Israel didn’t miss the opportunity to enter God’s rest because it wasn’t available to them. The Lord genuinely wanted them to have it. That is why he was so angry he took this oath here. He had done so much for them, preached so much to them, yet they wouldn’t have it.

This was in spite of the fact that he had prepared his spiritual rest from the time he created the world. When God himself established a day of rest at the end of his week of creation, he was setting down a day that was more than a day free from work. It was a day for God to enjoy his creation, and for creation to enjoy its God. Though mankind fell into sin, God had established this relationship of peace and enjoyment of his presence on the seventh day. By the forgiveness of sins he continued to invite people back to him to rest in the love and friendship of God that marked the very first seventh day. Every Sabbath that followed was a special day for offering that invitation. The opportunity had been there for Israel at the time of Moses, and throughout their history. But many, if not most, let the opportunity pass and were lost.

There was another reason many in Israel failed to enter God’s rest. Some misunderstood what God’s rest was. They believed it was Joshua giving them rest from the hard life out in the wilderness when he led them into the promised land. But finding an easier life here on earth is not God’s rest. If that were so, the opportunity would have applied only to a time and circumstance long past. It would no longer apply to us today. Entering the Promised Land may have served as a picture of God’s spiritual rest, but the historical event was not the thing itself.

Is it hard to understand how many of God’s Old Testament people could misunderstand God’s promise of rest? People still try to satisfy their inner longing for peace and spiritual rest by looking in wrong places. It can’t be found in money, a lover’s arms, a favorite place to live, entertainment, a successful career, political power, or even a life of service and volunteerism.

And that’s a good thing, because if the promise is not attached to a specific time, place, or circumstance, the opportunity remains for us to enter God’s rest. Today we still hear God’s voice in the Gospel. Today he is still inviting us, still drawing us, to possess this rest for our souls, and live in it, and know its blessings.

Don’t Miss the Invitation

Hebrews 4:1-2 “Therefore, since the promise of entering his rest still stands, let us be careful that none of you be found to have fallen short of it. For we have had the gospel preached to us, just as they did; but the message they heard was of no value to them, because those who heard did not combine it with faith.”

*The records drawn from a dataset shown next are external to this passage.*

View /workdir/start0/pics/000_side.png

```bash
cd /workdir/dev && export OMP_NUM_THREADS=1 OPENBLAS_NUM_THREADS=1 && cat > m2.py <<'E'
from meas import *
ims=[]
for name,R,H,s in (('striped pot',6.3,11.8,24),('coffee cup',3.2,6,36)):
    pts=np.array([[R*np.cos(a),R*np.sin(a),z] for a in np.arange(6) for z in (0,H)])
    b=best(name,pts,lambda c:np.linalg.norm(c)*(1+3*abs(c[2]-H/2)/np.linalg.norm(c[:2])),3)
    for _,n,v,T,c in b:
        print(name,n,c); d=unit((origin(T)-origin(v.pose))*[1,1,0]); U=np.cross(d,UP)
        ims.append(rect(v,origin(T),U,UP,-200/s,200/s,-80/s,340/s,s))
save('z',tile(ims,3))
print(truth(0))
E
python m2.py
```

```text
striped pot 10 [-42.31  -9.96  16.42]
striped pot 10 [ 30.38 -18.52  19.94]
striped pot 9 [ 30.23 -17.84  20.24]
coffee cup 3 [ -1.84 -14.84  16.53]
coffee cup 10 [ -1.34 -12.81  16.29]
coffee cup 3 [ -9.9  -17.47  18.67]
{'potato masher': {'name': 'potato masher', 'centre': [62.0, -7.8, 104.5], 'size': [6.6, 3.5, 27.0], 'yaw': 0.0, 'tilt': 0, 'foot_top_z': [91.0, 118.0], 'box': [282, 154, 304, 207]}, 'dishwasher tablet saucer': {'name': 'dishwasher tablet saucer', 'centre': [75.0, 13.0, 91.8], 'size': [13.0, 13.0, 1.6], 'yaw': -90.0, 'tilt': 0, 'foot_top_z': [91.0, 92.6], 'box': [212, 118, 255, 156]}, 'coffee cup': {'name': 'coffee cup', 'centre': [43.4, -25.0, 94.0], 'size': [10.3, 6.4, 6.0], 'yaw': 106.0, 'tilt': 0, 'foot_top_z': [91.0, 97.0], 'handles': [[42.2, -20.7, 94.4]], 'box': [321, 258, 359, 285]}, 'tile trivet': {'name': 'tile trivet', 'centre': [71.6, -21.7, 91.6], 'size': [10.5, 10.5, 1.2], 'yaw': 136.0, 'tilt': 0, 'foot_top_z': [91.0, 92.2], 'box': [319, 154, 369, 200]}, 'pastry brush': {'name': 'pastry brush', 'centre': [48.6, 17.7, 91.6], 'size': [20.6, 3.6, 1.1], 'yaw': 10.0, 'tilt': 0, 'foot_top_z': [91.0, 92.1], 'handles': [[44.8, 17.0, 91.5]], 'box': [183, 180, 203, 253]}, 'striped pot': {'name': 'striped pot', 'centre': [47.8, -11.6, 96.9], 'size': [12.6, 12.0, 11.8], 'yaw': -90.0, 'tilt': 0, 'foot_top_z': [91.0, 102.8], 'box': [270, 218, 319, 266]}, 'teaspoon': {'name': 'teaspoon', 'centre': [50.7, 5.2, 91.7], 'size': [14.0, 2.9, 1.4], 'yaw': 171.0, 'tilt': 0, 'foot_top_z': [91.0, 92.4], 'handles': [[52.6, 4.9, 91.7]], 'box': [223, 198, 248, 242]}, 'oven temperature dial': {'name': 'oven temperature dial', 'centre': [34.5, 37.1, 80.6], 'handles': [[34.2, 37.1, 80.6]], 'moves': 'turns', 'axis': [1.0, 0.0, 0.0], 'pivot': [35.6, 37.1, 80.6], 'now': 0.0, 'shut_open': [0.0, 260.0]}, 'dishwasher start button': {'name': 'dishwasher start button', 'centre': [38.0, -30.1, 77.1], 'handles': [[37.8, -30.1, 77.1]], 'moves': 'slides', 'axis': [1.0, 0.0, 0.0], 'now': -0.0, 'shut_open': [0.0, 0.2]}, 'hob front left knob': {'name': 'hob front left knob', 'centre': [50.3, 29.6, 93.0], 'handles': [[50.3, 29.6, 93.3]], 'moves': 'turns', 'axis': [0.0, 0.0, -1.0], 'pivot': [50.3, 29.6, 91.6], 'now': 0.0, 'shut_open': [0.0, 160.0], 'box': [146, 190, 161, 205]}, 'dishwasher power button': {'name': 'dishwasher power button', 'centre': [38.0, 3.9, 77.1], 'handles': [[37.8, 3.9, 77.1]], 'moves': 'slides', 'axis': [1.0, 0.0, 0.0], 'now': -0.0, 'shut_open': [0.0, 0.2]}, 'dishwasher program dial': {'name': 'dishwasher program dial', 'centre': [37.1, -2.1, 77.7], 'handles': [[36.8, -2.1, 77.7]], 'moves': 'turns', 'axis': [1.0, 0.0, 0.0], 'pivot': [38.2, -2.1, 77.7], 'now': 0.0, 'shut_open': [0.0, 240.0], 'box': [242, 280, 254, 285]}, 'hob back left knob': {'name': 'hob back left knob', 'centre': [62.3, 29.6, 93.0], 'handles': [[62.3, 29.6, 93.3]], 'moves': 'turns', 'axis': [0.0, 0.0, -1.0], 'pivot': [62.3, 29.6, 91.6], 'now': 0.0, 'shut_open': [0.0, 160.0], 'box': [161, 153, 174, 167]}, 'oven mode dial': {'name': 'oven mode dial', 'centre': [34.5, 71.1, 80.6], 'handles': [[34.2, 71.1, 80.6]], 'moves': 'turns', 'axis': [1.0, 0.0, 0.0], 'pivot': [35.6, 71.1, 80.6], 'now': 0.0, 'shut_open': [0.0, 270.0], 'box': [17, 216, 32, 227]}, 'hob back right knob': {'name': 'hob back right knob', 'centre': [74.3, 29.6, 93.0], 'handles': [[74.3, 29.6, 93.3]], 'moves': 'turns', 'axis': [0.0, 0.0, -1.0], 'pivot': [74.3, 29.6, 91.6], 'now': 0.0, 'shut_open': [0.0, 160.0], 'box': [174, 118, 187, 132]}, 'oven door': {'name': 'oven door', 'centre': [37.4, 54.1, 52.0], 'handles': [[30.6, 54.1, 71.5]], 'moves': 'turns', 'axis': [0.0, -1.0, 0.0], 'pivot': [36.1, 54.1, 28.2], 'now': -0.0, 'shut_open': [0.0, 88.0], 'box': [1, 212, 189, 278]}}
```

If we want to enter the rest that God provides, the first thing we need is to hear the gospel. That gospel is an invitation describing God’s rest, just as any invitation makes some description of the event it advertises. An invitation describes the reason for the event, any cost, the time, the place, and what you can expect to enjoy at the event. So it is with the gospel. The reason for God’s rest is that the burden for our sins is too heavy for us to bear. We need relief. The cost: Jesus has paid our admission to this rest by giving his life for us and removing our sins. Time and place: God is offering us this rest from our guilt and sin right now and right here. What we enjoy: Peace with God and forgiveness of all our sins now and eternal life forever. The difference between this gospel invitation to enter God’s rest and any other is the miraculous power this invitation has to draw those who hear it to receive what is offered.

            Because our Lord so wants us to enter his rest, he has made sure that we hear this gospel invitation to enter his rest often. You should hear it every Sunday from the pulpit in your church. But there is a feature of fallen human nature that gets in the way of God’s invitation to enter his rest. When I was in high school there were railroad tracks that ran past the dormitory where I lived. The first few weeks I was often awakened by passing trains. Eventually, however, I was able to tune the repeated noise of the trains out and sleep through the night. Their great noise and clatter didn’t affect me anymore.

            Unfortunately, we become guilty of doing the same thing with God’s invitation to enter his rest. As we hear the gospel repeated, we tune it out. We let it become spiritual background noise, and we turn our attention to other things. So long as we tune the gospel out, its powerful message won’t affect us anymore.

            That is why the holy writer also warns us not to neglect this second feature of the way to enter God’s rest: Combine it with faith. “For we have also had the gospel preached to us, just as they did; but the message they heard was of no value to them, because those who heard did not combine it with faith.” Out of all the peoples of the world, God chose Israel to receive his special revelation. And yet so many of them would not believe what they heard. During their forty years in the wilderness many stopped believing that God was their loving deliverer. Some accused him of trying to ruin them instead. Instead of believing what he had to say about right and wrong, they either ignored his commandments or tried to redefine them to suit their own lusts.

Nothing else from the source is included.